A poco menos de tres semanas de las elecciones presidenciales, persiste el empeño en difundir distintas y controvertidas versiones de los antecedentes de los candidatos. En un sector de la oposición se piensa que para restaurar la democracia y la institucionalidad republicana de Bolivia, se debe votar en favor de cualquier candidato que pueda desbancar al actual presidente que está empeñado en obtener, aunque ilegalmente, su tercera reelección. Es decir, cualquiera sería preferible al binomio oficial, sin reparar en antecedentes y planes de su sector político. Parecería que no importa ahora que un pretendiente no haya demostrado planes, orientación, ni ostentado un pasado inobjetable.

Ciertamente, esta actitud es la que favorecería ahora a los seguidores del Foro de San Pablo que, ante el inevitable cambio, apoyan a un candidato tapado.

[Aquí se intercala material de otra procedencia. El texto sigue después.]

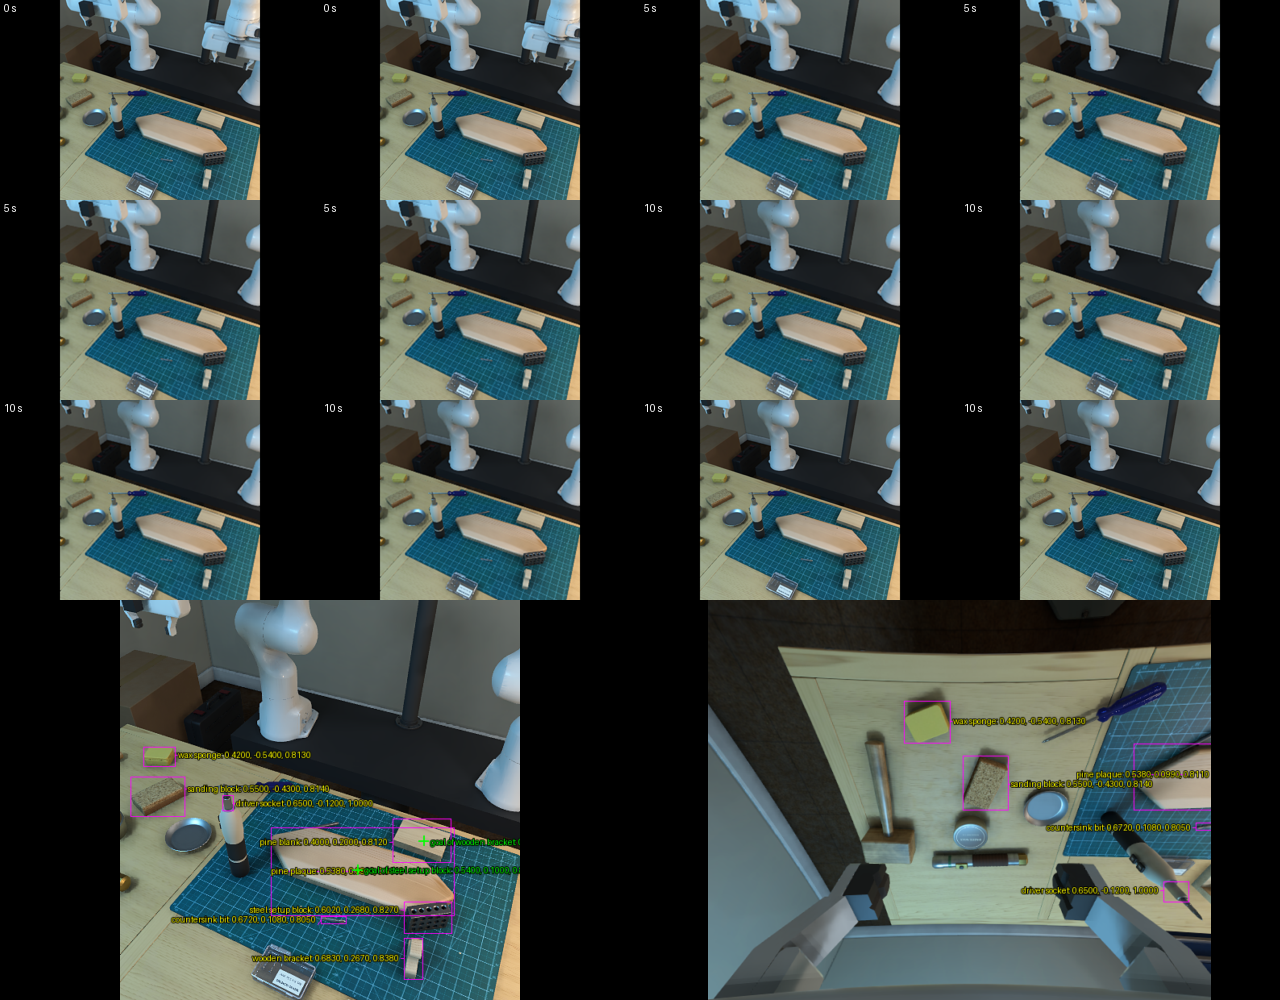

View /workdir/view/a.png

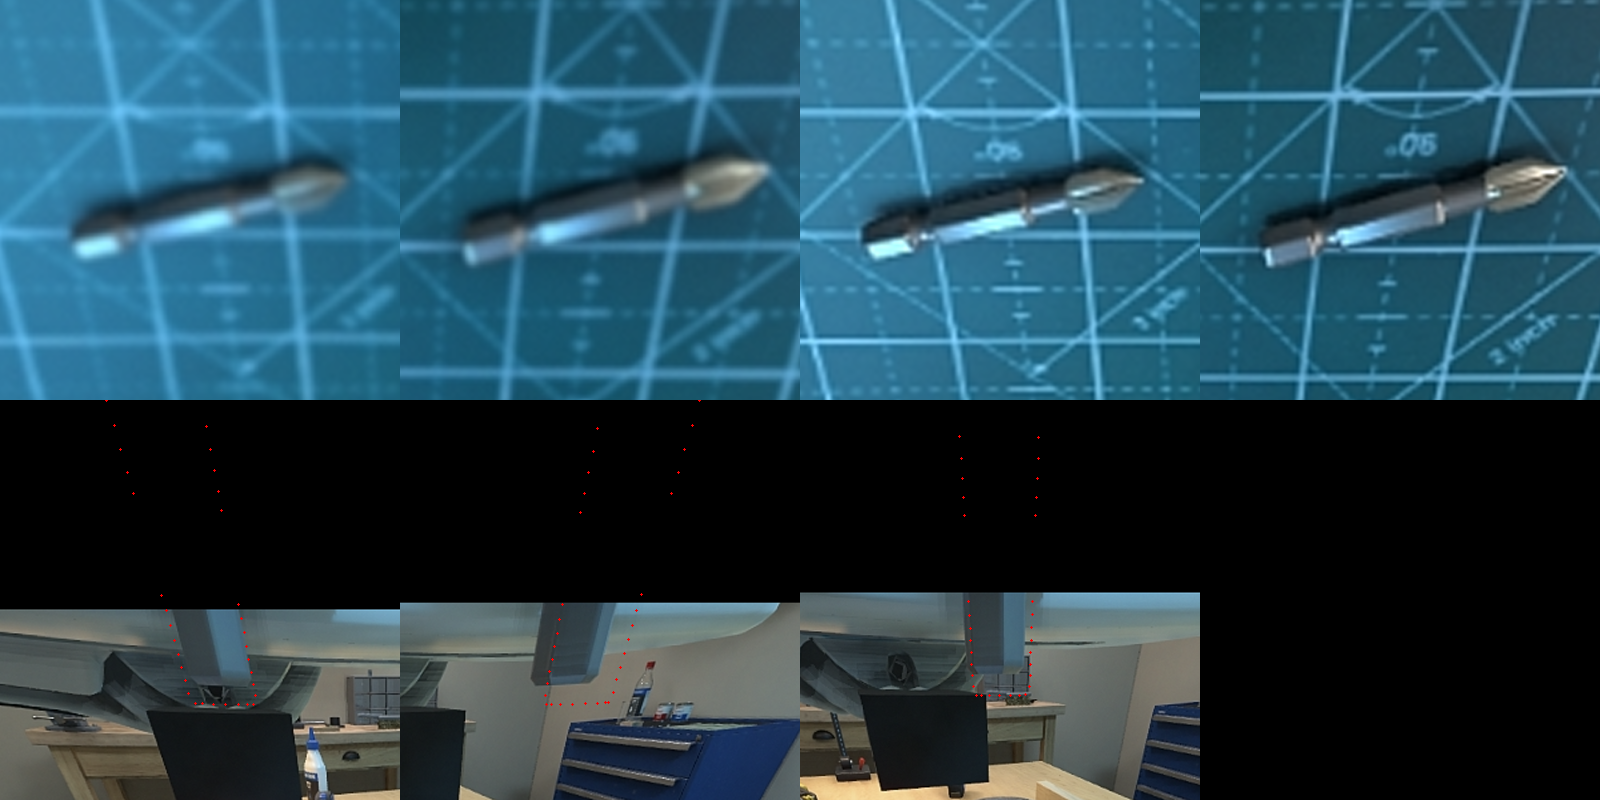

Sin embargo, se pretende hacer olvidar que hay ejemplos similares en la historia del país.

Es cierto que hubo general convicción de que era preferible cualquiera que reemplace a los gobiernos militares en la década de los 80. Se confiaba que ese “cualquiera” era la opción aceptable para recuperar la libertad, la democracia y, sobre todo, el bienestar. Pero no fue así, en el gobierno de reemplazo hubo desorden, inflación desbocada, abandonos en la cúpula, partidarios con divergencias insalvables, lo que precipitó su temprano ocaso.

Todo esto ya fue remarcado en las redes sociales como una actitud que ahora puede resultar en “más de lo mismo”, o peor. El afán de que cualquiera es mejor que lo malo, puede resultar en lo peor.

Hay una repetida pregunta: ¿La historia se repite? ¿Es verdad que es inevitable que suceda lo que ha pasado? Sobre este tema hay un notable ensayo –“La Historia se repite” – de Arnold Toynbee en su libro ‘La Civilización puesta a prueba’. La respuesta es: no necesariamente. Pero esto depende de los ciudadanos que se nieguen a tropezar en la misma piedra.

A los ciudadanos corresponde, contando con la información necesaria, discernir entre un cambio real y uno que tiene el propósito oculto de seguir el camino populista de la actualidad.